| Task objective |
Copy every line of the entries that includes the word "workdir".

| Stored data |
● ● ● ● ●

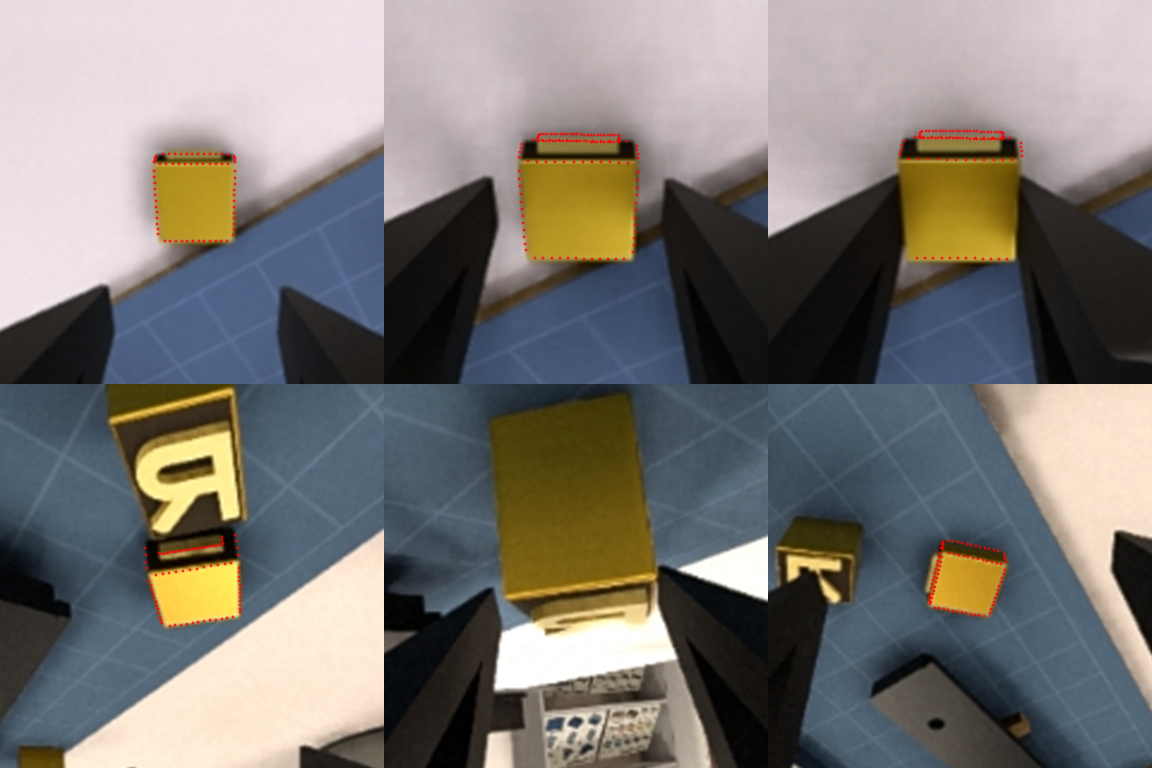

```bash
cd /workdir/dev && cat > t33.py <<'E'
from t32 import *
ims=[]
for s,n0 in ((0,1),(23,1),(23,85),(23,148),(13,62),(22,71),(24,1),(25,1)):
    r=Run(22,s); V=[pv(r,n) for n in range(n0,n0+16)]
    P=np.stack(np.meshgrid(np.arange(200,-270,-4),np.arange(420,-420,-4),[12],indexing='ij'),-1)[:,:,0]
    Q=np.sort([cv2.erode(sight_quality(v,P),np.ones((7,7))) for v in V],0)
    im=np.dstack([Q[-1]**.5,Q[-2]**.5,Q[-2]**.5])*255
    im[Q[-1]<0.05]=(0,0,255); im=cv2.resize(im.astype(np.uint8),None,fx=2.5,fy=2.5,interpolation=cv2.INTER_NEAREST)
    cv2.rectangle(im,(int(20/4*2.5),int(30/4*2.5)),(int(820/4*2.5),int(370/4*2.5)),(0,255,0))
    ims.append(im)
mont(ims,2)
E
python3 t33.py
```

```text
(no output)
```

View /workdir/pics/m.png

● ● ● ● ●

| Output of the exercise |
cd /workdir/dev && cat > t33.py <<'E'
View /workdir/pics/m.png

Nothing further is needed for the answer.